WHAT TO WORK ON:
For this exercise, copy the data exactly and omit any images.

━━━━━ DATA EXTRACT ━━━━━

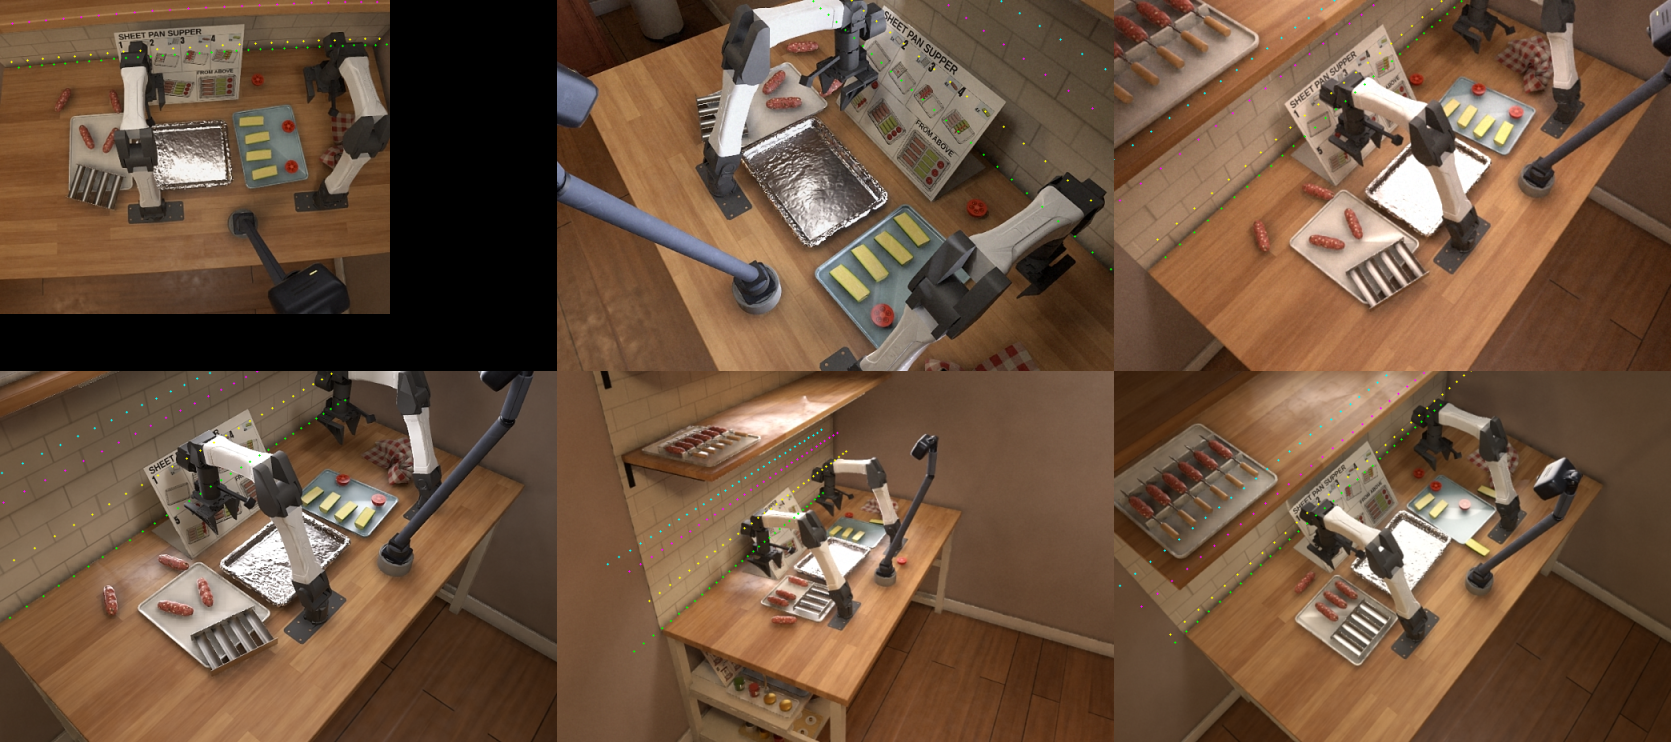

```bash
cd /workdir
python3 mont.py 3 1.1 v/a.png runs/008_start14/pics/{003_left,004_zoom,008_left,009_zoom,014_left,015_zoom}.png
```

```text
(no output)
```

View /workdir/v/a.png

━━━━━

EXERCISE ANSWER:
```bash
cd /workdir
python3 mont.py 3 1.1 v/a.png runs/008_start14/pics/{003_left,004_zoom,008_left,009_zoom,014_left,015_zoom}.png
```

```text
(no output)
```

View /workdir/v/a.png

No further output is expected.